EXPONTT.COM – Menteri Dalam Negeri Republik Indonesia, Tito Karnavian secara terbuka memberikan pujian kepada Wali Kota Kupang, dr. Christian Widodo atas capaian Pemerintah Kota Kupang sebagai pemerintah daerah dengan menerbitkan Persetujuan Bangunan Gedung (PBG) terbanyak di Provinsi Nusa Tenggara Timur (NTT).
Apresiasi tersebut disampaikan langsung oleh Mendagri Titi Karnavian pada kegiatan silaturahmi dan arahan yang berlangsung di Senggigi, Lombok Barat, NTB, Selasa, 19 Mei 2026.
Berdasarkan data yang disampaikan, capaian PBG Kota Kupang menjadi yang tertinggi se-Provinsi NTT. Kontribusi tersebut turut mengangkat posisi NTT ke peringkat ke-2 di wilayah Nusa Tenggara dan Maluku dalam hal penerbitan PBG.
“Pencapaian ini menunjukkan pelayanan perizinan di Kota Kupang berjalan cepat, transparan, dan mendukung iklim investasi daerah,” ujar Mendagri Tito Karnavian dalam arahannya.
Wali Kota Kupang: Ini Jadi Motivasi untuk Terus Berbenah
Wali Kota Kupang, dr. Christian Widodo, mengatakan apresiasi yang didapatkan Pemerintah Kota Kupang dari Mendagri merupakan buah dari hasil kerja seluruh jajaran Pemkot Kupang.
“Saya mengapresiasi teman-teman di pemkot yang selalu bekerja keras dan bekerja dengan sepenuh hati untuk memberi pelayanan bagi seluruh warga Kota Kupang,” ujarnya.

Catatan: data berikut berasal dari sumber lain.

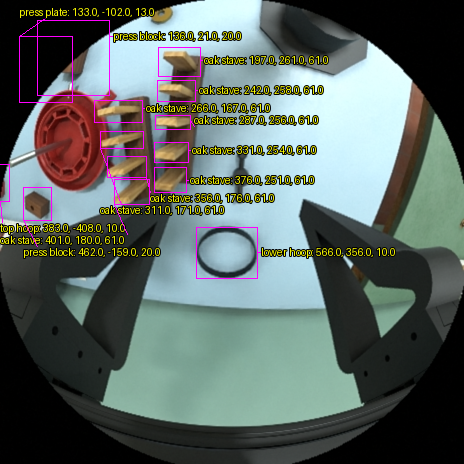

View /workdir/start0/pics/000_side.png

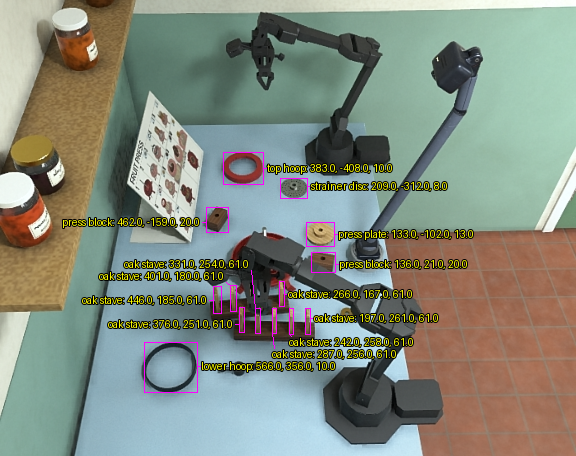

Menurutnya, apresiasi yang didapatkan menjadi motivasi untuk Pemkot Kupang untuk bekerja lebih baik lagi dalam pelayanan publik.
“Kami berterima kasih kepada Mendagri, Pak Tito Karnavian yang memberi apresiasi langsung bagi kami. Ini menjadi motivasi bagi kami untuk lebih baik lagi,” kata Christian.
Christian menambahkan bahwa capaian PBG ini bukan yang pertama. “Hari ini tentang PBG, yang lalu juga sudah banyak di berbagai sektor. Begitu juga ke depannya saya optimis akan ada lagi penghargaan dan apresiasi kepada Pemkot Kupang di berbagai bidang,” tegasnya.
PBG merupakan izin resmi pengganti Izin Mendirikan Bangunan (IMB) yang berlaku sejak UU Cipta Kerja diterapkan. Tingginya angka penerbitan PBG mencerminkan meningkatnya aktivitas pembangunan serta kepatuhan terhadap aturan tata ruang dan keselamatan bangunan.(*)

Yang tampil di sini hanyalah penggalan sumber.